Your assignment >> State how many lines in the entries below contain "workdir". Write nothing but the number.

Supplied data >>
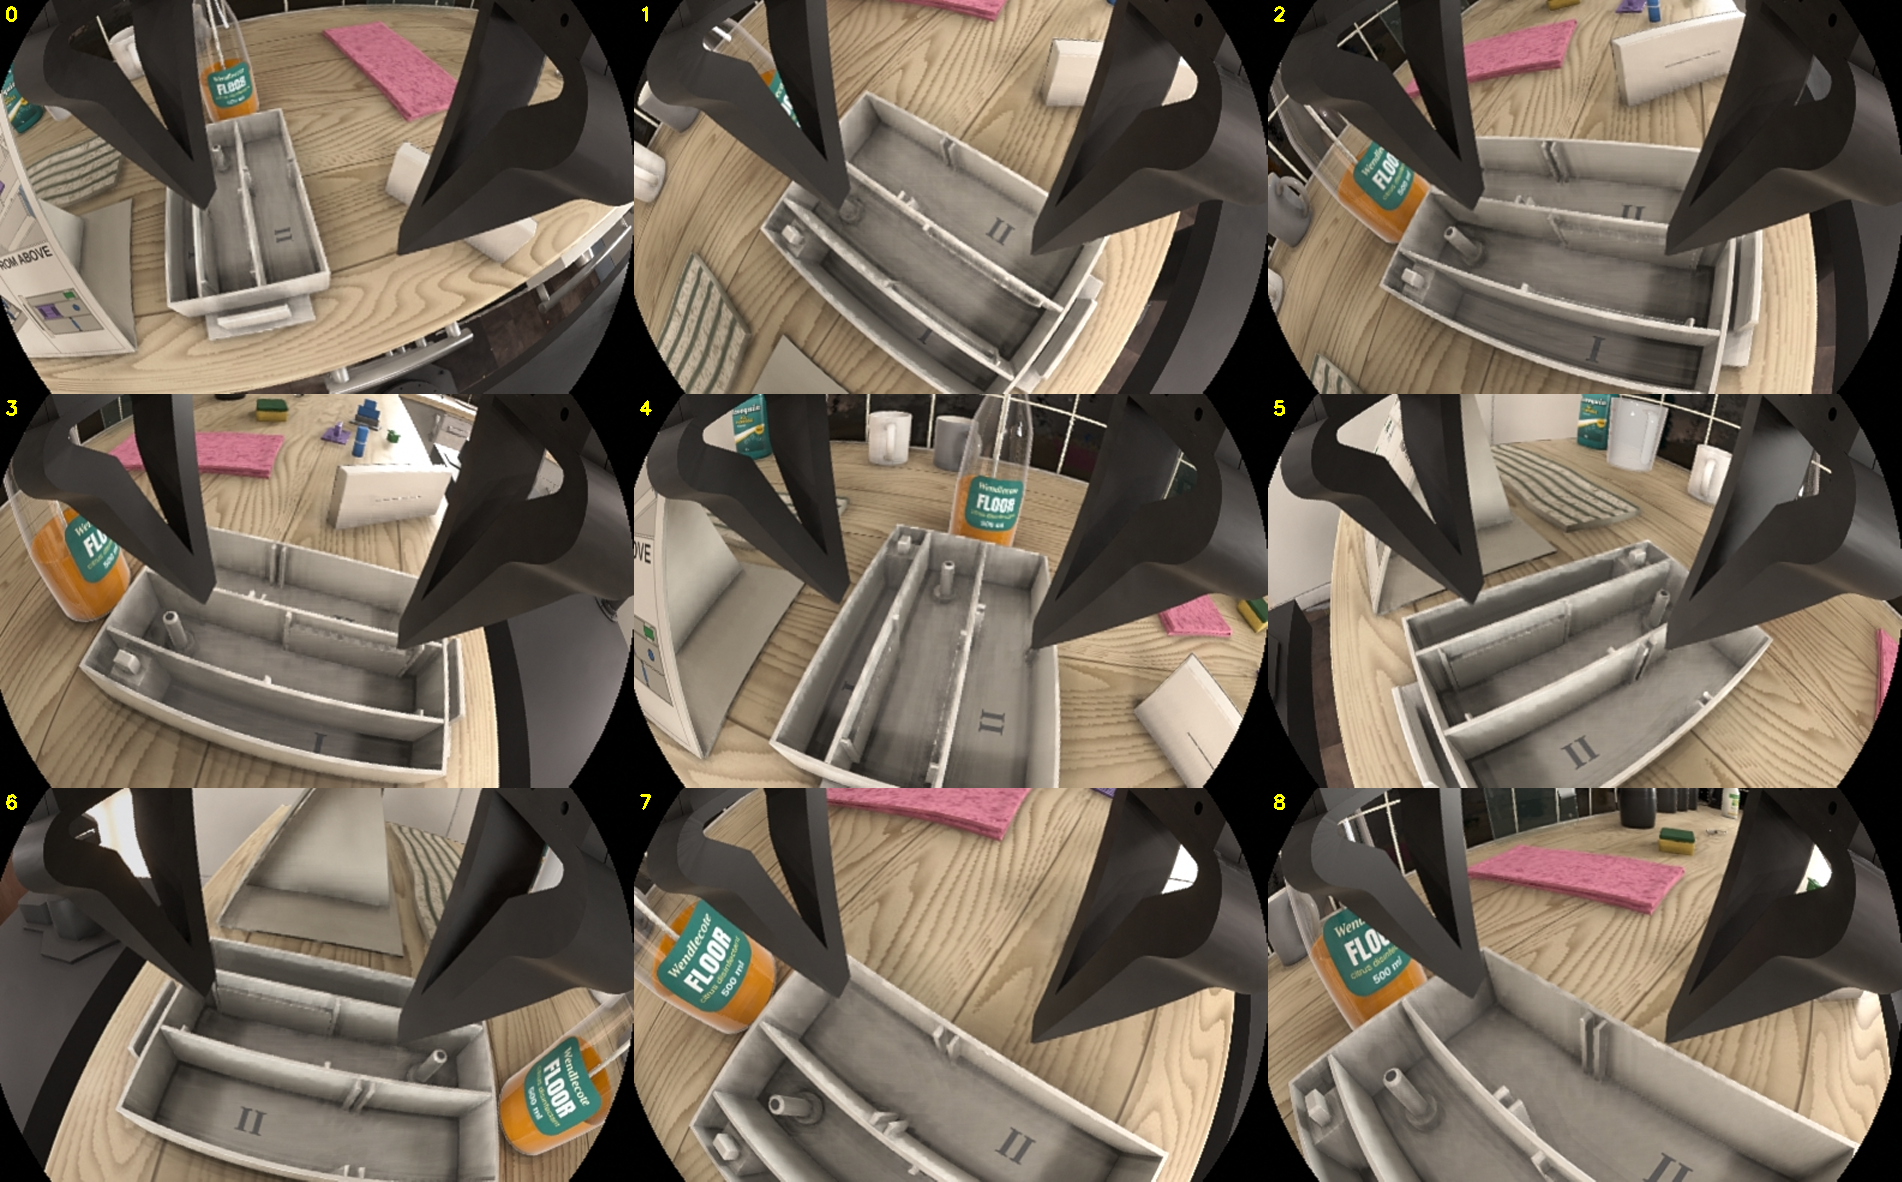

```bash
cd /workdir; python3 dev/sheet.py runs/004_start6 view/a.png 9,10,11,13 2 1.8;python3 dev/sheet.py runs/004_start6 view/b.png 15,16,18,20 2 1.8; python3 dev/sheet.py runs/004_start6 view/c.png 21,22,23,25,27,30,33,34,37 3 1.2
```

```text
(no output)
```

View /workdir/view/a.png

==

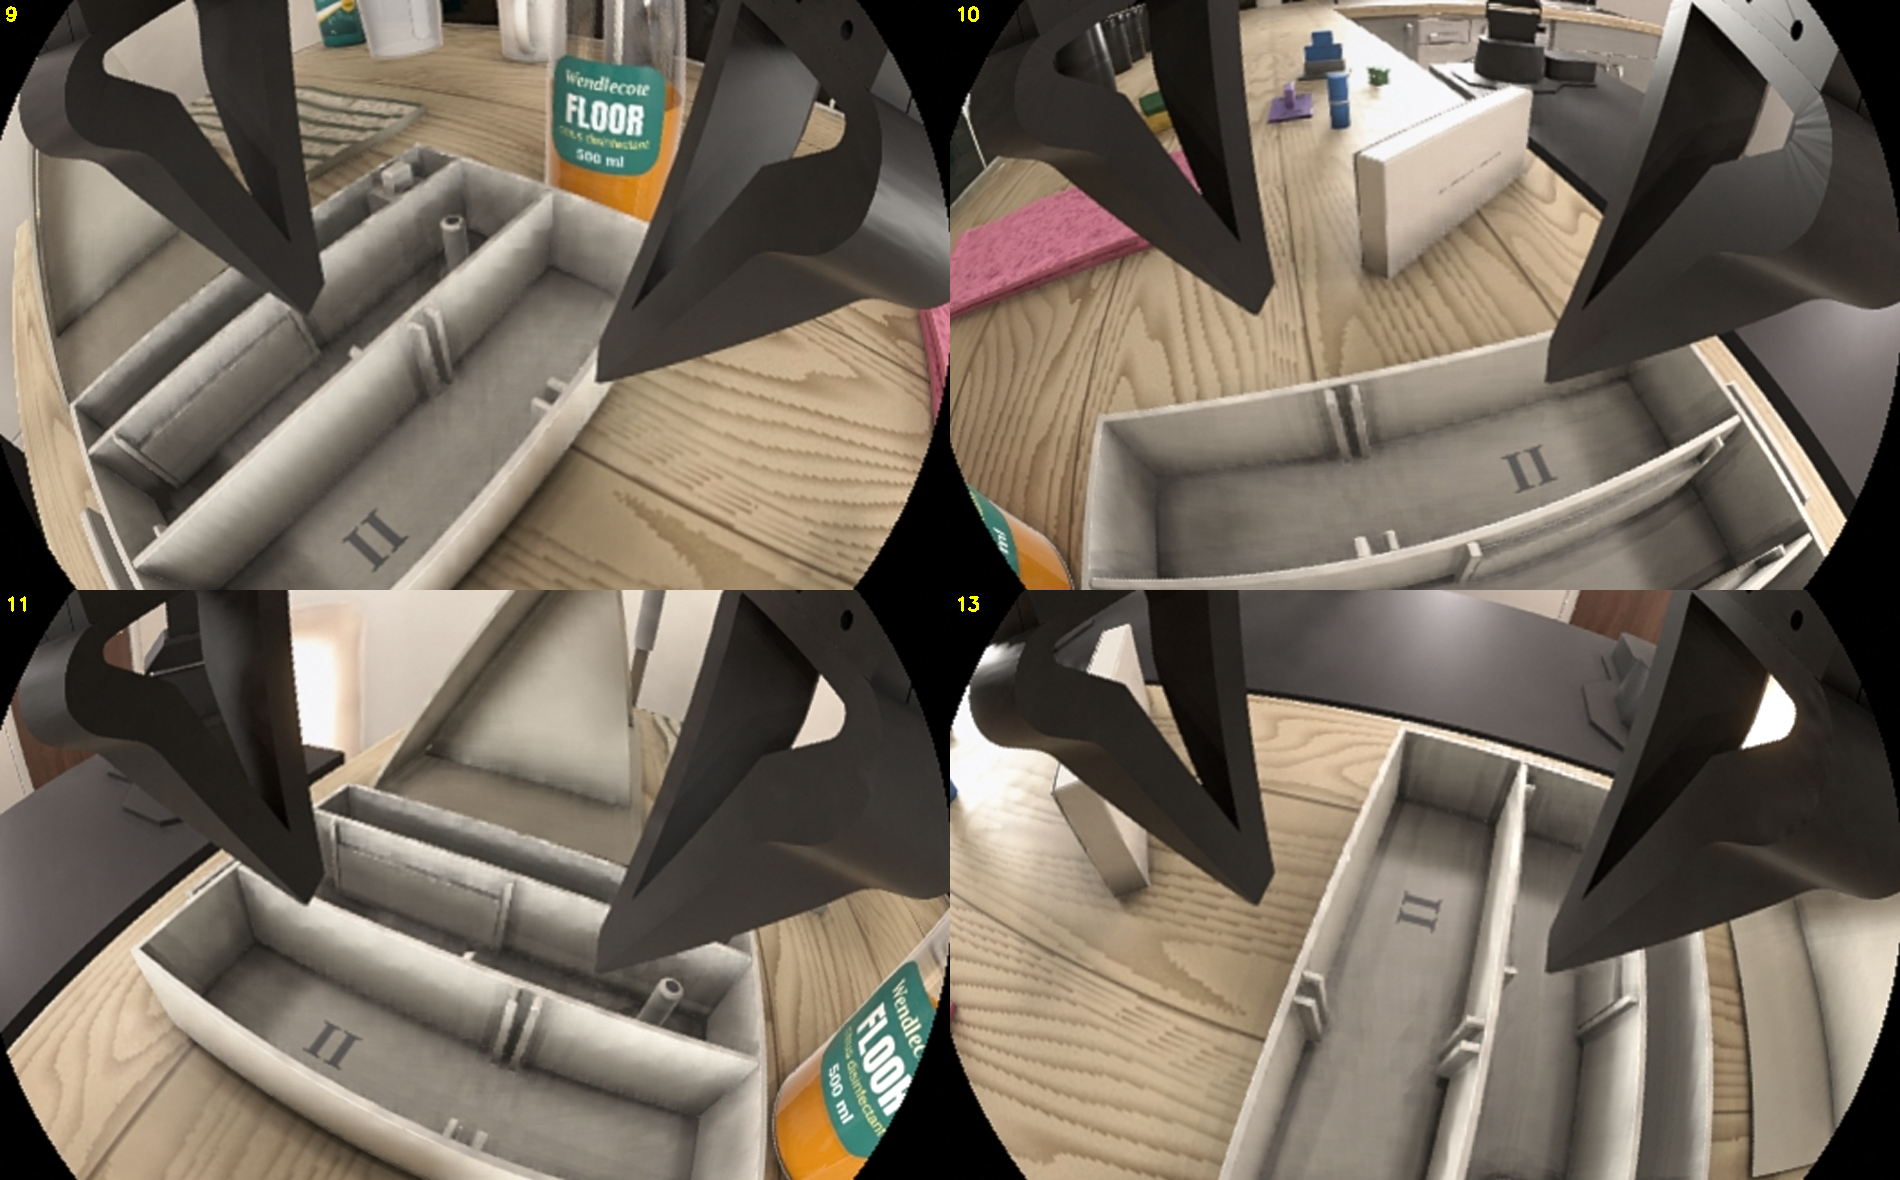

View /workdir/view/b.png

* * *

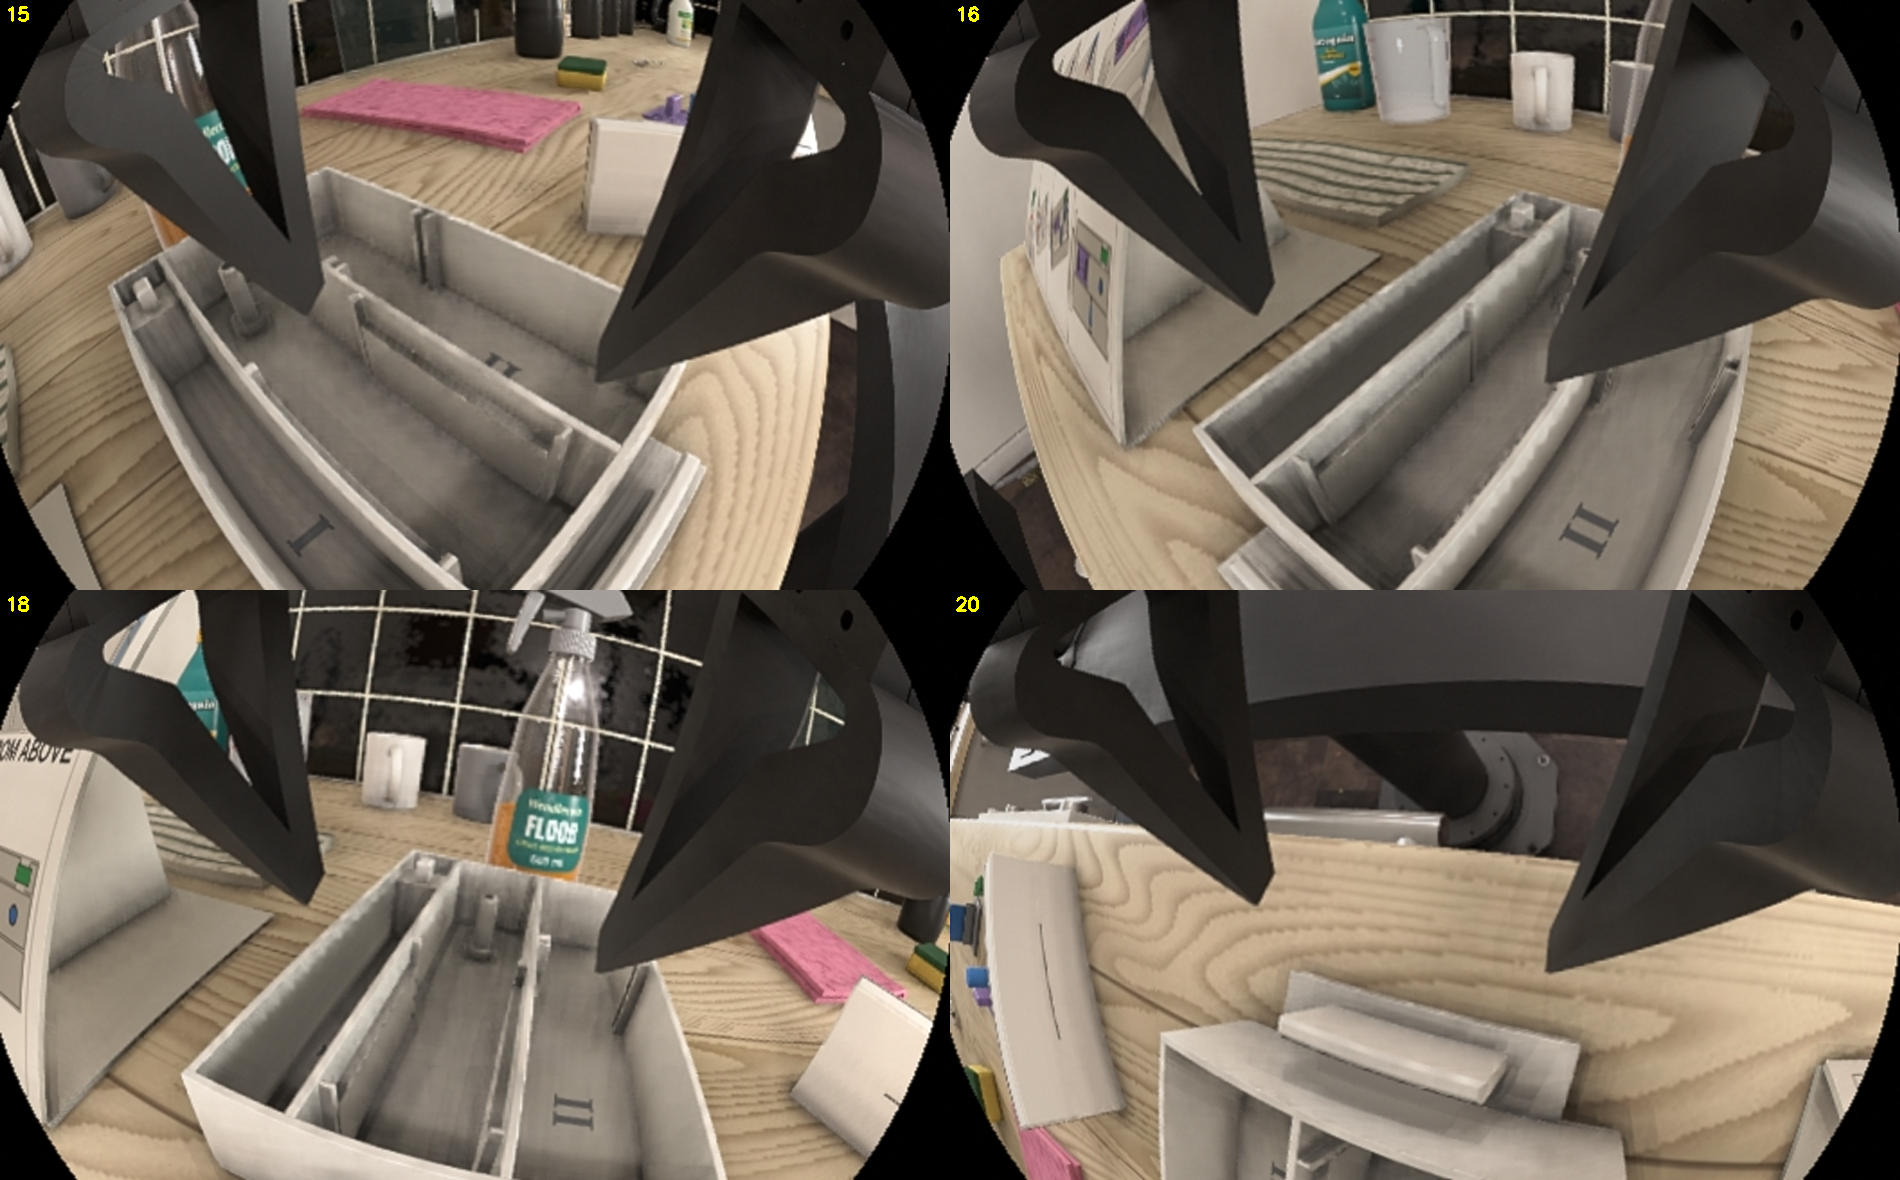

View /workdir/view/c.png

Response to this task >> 4